Matt Toth [to Jansy: It might have been one of those ancient houses in New England] "... it’s a small point, but I think Jerry Friedman and I, in a series of posts a few years back, pretty firmly established that New Wye is not in New England but rather is located in the general vicinity of Harrisonburg, Virginia.  https://listserv.ucsb.edu/lsv-cgi-bin/wa?A3=ind0803&L=NABOKV-L&E=8bit&P=274845&B=--&T=text%2Fhtml;%20charset=UTF-8&XSS=3&header=1
Jansy Mello [ to M.Roth]: Thanks for the clarification. I think I had Robert Frost in mind!
 
Jansy Mello [ to Barrie Akind Hang on a moment!  The Shade residence was not on campus but some miles away.
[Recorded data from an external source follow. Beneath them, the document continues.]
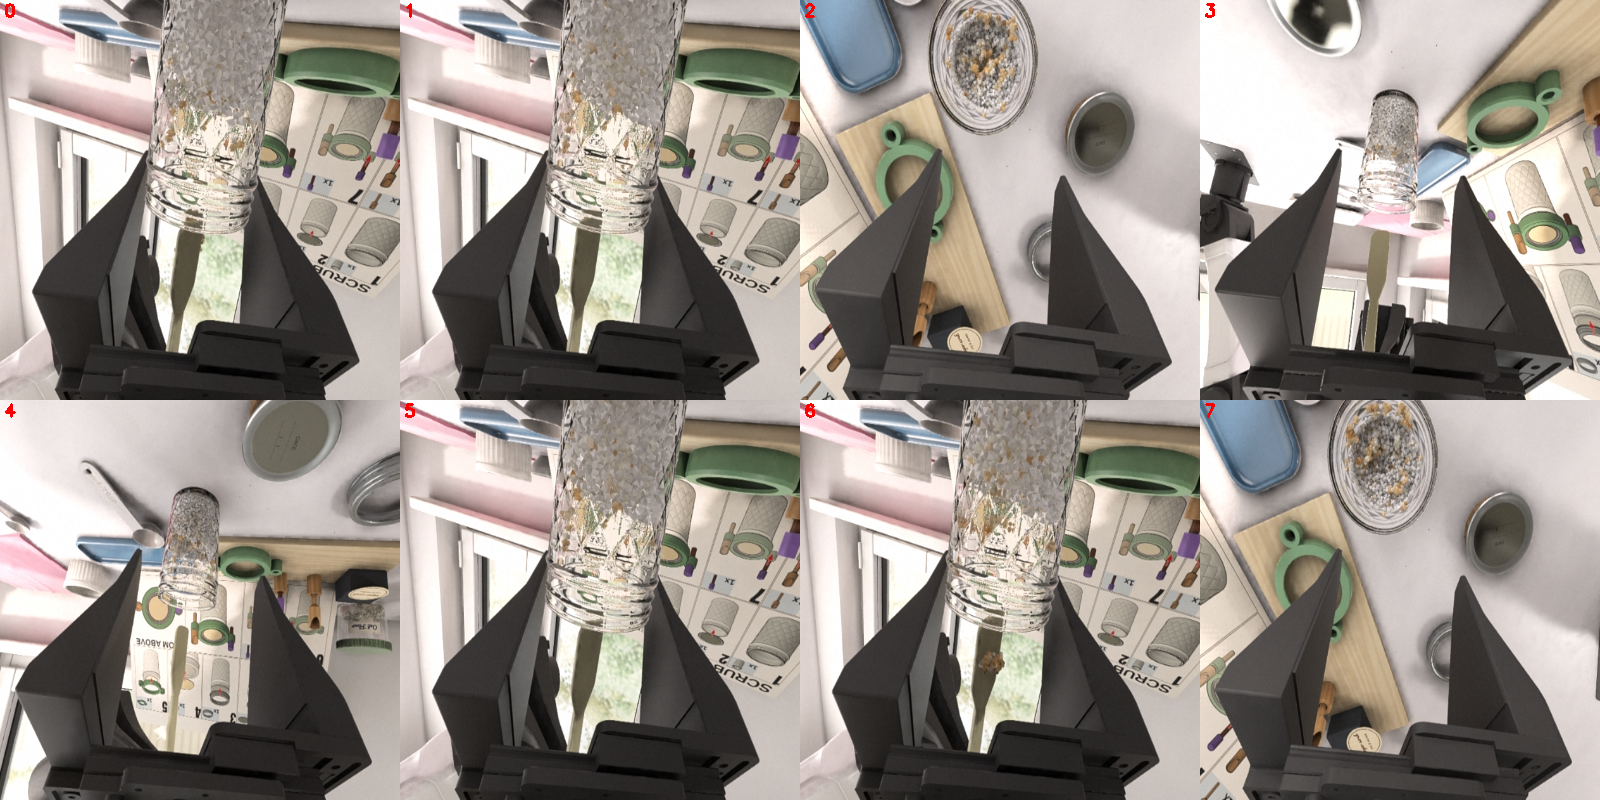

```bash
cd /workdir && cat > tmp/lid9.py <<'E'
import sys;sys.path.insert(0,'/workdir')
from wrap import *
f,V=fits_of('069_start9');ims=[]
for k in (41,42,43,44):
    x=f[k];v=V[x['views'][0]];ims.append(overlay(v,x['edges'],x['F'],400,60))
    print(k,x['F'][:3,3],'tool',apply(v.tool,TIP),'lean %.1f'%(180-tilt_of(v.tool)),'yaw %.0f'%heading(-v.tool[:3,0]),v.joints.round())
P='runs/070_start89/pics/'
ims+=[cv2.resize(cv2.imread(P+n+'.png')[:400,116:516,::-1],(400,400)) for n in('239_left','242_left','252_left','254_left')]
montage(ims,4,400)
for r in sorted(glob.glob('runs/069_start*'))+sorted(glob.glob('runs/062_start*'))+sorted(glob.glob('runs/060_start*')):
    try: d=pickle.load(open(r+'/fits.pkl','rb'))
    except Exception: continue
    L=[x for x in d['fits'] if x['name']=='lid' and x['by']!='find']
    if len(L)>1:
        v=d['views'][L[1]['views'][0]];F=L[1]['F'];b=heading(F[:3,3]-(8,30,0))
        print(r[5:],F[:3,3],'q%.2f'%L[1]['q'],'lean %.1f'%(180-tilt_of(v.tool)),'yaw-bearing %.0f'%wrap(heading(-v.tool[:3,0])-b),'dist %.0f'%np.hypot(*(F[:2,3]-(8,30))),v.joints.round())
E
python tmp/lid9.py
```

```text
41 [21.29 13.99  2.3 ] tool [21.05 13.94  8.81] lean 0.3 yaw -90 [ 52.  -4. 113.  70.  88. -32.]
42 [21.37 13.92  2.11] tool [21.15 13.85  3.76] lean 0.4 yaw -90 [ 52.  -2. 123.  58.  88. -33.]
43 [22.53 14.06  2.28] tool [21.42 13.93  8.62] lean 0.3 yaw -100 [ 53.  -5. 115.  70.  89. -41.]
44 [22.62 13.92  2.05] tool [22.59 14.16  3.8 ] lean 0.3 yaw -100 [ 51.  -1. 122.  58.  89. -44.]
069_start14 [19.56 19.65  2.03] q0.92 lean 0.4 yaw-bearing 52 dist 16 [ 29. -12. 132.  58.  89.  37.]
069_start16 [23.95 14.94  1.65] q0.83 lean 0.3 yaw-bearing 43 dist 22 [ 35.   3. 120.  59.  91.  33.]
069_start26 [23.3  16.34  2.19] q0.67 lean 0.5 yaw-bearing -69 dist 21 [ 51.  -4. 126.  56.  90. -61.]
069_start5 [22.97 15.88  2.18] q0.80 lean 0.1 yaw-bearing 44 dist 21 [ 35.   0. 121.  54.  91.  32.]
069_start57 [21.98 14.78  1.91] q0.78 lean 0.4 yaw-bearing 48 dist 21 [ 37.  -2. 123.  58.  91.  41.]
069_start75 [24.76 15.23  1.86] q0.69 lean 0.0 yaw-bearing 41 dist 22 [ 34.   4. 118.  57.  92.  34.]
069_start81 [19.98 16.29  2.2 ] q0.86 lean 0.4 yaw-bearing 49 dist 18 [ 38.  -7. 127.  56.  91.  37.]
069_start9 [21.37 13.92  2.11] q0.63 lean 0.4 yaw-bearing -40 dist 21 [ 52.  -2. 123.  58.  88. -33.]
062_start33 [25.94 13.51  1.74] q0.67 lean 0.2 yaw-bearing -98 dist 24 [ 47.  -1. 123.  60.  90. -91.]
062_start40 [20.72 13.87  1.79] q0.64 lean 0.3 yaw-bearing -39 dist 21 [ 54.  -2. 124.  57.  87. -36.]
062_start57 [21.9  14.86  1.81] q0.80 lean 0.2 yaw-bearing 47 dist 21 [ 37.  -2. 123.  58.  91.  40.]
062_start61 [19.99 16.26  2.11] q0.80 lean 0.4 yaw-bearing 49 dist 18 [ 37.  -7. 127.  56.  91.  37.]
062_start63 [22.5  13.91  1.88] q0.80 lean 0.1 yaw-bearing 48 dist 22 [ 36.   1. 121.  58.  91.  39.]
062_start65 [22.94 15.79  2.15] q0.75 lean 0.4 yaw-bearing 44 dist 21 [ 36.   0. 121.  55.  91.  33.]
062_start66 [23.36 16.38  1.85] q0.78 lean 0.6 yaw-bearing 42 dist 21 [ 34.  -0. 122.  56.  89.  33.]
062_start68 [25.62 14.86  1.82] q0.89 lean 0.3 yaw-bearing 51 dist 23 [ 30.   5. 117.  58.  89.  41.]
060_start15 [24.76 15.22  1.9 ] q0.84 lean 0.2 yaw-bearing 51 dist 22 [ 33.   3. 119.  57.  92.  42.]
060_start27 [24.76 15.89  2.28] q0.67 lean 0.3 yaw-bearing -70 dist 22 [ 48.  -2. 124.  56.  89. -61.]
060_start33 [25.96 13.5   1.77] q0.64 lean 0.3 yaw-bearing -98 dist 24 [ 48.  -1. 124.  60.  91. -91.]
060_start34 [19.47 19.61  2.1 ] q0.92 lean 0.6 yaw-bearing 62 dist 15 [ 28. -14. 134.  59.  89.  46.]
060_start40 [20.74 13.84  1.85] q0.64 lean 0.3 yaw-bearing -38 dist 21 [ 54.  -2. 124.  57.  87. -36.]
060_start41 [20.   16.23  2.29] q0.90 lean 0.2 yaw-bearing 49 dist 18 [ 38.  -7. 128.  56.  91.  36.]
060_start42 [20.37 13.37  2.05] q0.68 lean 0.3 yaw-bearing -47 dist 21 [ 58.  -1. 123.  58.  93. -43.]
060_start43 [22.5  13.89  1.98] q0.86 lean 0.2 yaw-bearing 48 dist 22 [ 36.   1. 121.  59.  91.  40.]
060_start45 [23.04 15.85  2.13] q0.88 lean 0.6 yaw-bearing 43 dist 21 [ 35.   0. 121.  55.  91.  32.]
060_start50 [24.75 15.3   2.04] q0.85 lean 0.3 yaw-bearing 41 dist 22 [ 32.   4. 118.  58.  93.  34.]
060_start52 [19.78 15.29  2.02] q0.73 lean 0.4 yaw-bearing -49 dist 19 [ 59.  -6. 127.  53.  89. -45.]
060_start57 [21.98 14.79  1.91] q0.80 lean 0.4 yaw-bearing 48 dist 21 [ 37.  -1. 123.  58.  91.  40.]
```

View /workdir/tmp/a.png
Is it so odd that an old New England house not on campus should have three bedrooms plus two studies? ...Or am I missing something?] Barrie, the odd thing is Shade mentioning that Maud "lived to see the next babe cry" and a certain consensus on that he must have meant Hazel (who was sixteen when Maud died). Also odd is keeping her room (close to Hazel's) as a shrine, or  "sanctuary".
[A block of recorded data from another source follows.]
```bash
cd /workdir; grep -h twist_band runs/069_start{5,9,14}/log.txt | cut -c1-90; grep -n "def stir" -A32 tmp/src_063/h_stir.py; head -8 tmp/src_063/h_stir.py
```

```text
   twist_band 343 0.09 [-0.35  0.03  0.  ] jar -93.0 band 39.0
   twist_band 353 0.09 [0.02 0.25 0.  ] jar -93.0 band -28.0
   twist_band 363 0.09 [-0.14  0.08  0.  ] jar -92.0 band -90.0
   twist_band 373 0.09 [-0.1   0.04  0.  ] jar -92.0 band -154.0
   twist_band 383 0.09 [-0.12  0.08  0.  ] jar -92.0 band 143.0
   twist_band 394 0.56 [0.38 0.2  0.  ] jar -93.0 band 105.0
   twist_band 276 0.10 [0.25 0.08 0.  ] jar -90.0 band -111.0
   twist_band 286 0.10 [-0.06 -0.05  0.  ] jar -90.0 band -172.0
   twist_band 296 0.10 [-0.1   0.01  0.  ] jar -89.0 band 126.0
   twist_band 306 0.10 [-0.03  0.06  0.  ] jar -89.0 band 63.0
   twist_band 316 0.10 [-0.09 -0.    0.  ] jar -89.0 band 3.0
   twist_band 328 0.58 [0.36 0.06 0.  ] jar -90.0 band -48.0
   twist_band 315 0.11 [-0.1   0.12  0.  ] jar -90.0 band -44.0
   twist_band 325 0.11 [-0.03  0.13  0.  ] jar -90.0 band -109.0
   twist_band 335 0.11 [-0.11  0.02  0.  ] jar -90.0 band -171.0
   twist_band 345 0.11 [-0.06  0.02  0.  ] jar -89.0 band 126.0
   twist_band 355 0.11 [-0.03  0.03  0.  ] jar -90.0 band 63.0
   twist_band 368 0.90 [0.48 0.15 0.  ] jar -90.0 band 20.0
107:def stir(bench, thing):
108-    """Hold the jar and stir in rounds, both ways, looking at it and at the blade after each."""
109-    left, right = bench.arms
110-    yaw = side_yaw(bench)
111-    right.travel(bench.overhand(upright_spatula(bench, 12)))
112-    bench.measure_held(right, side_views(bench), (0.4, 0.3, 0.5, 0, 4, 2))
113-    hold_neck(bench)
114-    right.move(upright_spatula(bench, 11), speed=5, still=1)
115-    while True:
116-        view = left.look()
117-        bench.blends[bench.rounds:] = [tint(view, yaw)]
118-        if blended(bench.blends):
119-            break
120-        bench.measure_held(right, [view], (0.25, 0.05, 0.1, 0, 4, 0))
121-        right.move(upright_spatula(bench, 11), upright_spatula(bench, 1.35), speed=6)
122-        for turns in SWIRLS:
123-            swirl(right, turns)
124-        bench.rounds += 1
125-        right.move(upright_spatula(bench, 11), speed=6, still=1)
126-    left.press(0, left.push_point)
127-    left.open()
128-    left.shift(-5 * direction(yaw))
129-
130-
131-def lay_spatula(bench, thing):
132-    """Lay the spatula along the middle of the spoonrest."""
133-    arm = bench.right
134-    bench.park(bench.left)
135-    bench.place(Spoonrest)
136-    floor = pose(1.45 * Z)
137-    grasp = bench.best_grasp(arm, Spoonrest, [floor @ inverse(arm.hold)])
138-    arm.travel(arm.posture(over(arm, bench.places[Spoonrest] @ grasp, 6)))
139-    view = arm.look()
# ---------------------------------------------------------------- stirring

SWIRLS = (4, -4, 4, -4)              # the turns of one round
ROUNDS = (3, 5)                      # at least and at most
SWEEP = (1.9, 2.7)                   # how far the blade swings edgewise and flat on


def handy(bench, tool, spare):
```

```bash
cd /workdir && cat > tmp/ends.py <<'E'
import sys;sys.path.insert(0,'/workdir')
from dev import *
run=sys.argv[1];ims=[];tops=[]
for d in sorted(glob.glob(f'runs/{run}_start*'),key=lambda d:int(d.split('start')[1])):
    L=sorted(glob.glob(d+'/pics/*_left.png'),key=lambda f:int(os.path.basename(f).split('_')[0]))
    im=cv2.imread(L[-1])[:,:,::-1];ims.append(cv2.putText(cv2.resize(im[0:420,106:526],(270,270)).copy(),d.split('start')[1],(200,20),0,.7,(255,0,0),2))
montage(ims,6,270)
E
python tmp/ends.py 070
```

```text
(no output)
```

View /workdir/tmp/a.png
Cf. Lines 90-91 " She lived to hear the next babe cry. Her room/ We’ve kept intact..
and, also, CK,on line 230:..."sixteen-year-old Hazel was involved in some appalling "psychokinetic" manifestations...  the poltergeist meant to impregnate the disturbance with the identity of Aunt Maud who had just died; the first object to perform was the basket in which she had once kept her half-paralyzed Skye terrier ...Sybil had had the animal destroyed soon after its mistress’s hospitalization, incurring the wrath of Hazel who was beside herself with distress. One morning this basket shot out of the "intact" sanctuary ..."
 
When writing his comments to lines 86-90 ("Aunt Maud"), Charles Kinbote informs that she was "Samuel Shade's sister. At her death, Hazel (born 1934) was not exactly a "babe" as implied in line 90." 
The reader has only access to the (not always reliable) Kinbote's informations.Apparently the idea that Hazel is the implied babe stems from him. 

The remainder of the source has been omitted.